Borer Elizabeth T, Grace James B, Harpole W Stanley, MacDougall Andrew S, Seabloom Eric W
Department of Ecology, Evolution, and Behavior, University of Minnesota, 1479 Gortner Avenue, 140 Gortner Laboratory, Saint Paul, Minnesota 55108, USA.
US Geological Survey, Wetland and Aquatic Research Center, 700 Cajundome Boulevard, Lafayette, Louisiana 70506, USA.
Nat Ecol Evol. 2017 Apr 20;1(5):118. doi: 10.1038/s41559-017-0118.
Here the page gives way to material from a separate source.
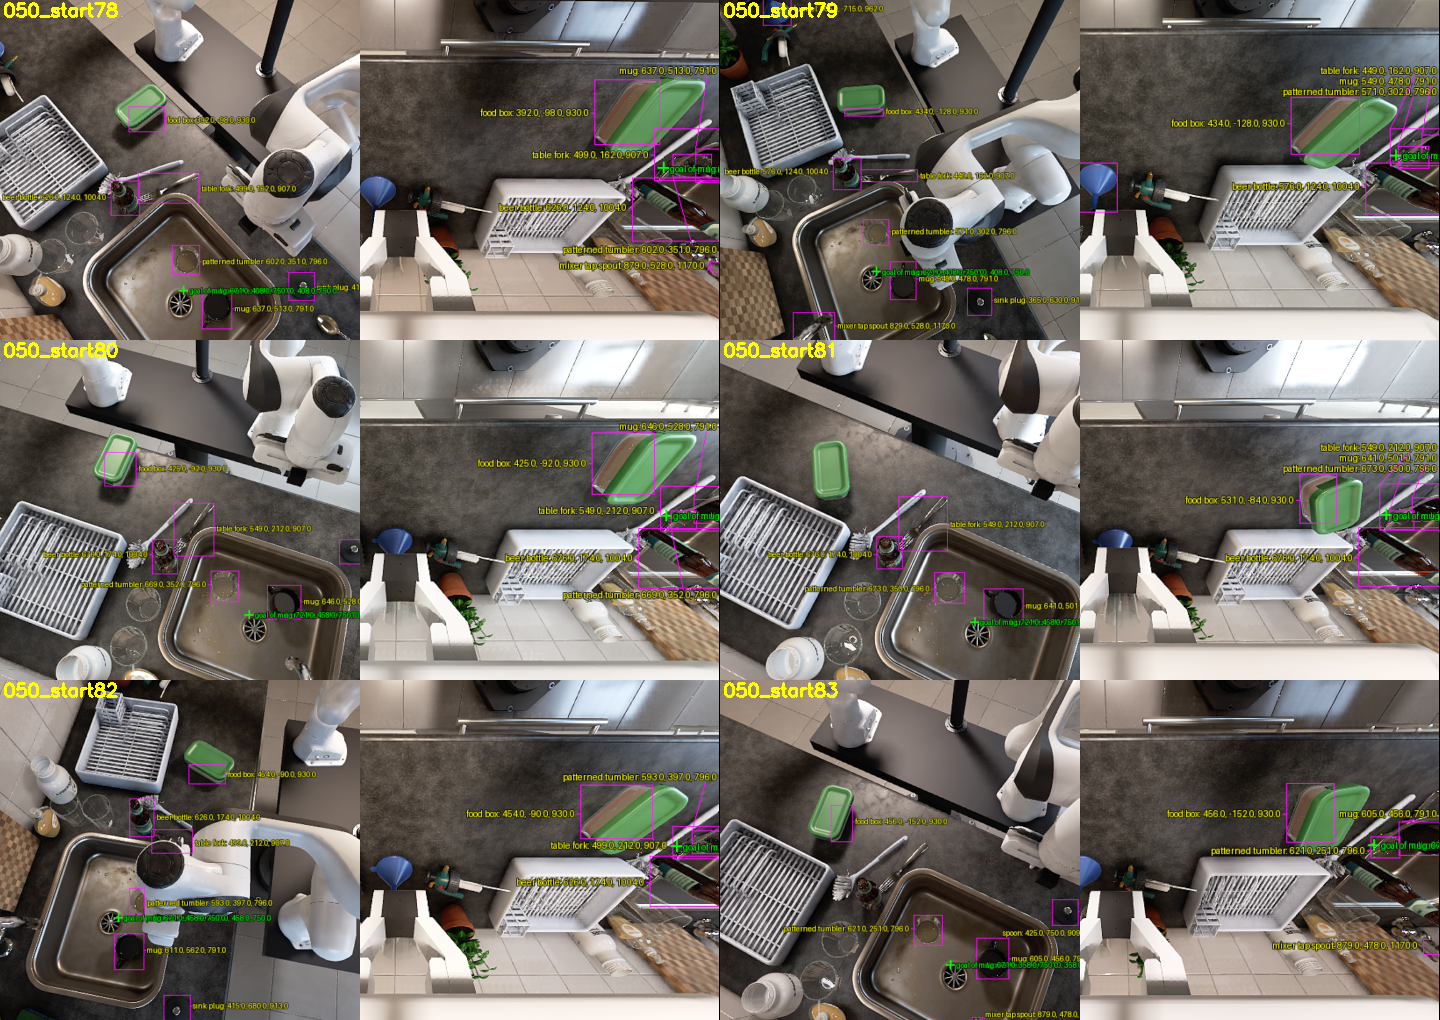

Earth's biodiversity and carbon uptake by plants, or primary productivity, are intricately interlinked, underlie many essential ecosystem processes, and depend on the interplay among environmental factors, many of which are being changed by human activities. While ecological theory generalizes across taxa and environments, most empirical tests of factors controlling diversity and productivity have been observational, single-site experiments, or meta-analyses, limiting our understanding of variation among site-level responses and tests of general mechanisms. A synthesis of results from ten years of a globally distributed, coordinated experiment, the Nutrient Network (NutNet), demonstrates that species diversity promotes ecosystem productivity and stability, and that nutrient supply and herbivory control diversity via changes in composition, including invasions of non-native species and extinction of native species. Distributed experimental networks are a powerful tool for tests and integration of multiple theories and for generating multivariate predictions about the effects of global changes on future ecosystems.
地球上的生物多样性与植物的碳吸收(即初级生产力)紧密相连,是许多重要生态系统过程的基础,并且依赖于环境因素之间的相互作用,其中许多环境因素正因人类活动而发生改变。虽然生态理论适用于不同的分类群和环境,但大多数关于控制多样性和生产力的因素的实证检验都是观测性的、单站点实验或元分析,这限制了我们对站点水平响应差异的理解以及对一般机制的检验。一项对全球分布、协调进行了十年的实验——营养网络(NutNet)的结果综合表明,物种多样性促进生态系统生产力和稳定性,并且养分供应和食草作用通过组成变化(包括非本地物种入侵和本地物种灭绝)来控制多样性。分布式实验网络是检验和整合多种理论以及对全球变化对未来生态系统的影响进行多变量预测的有力工具。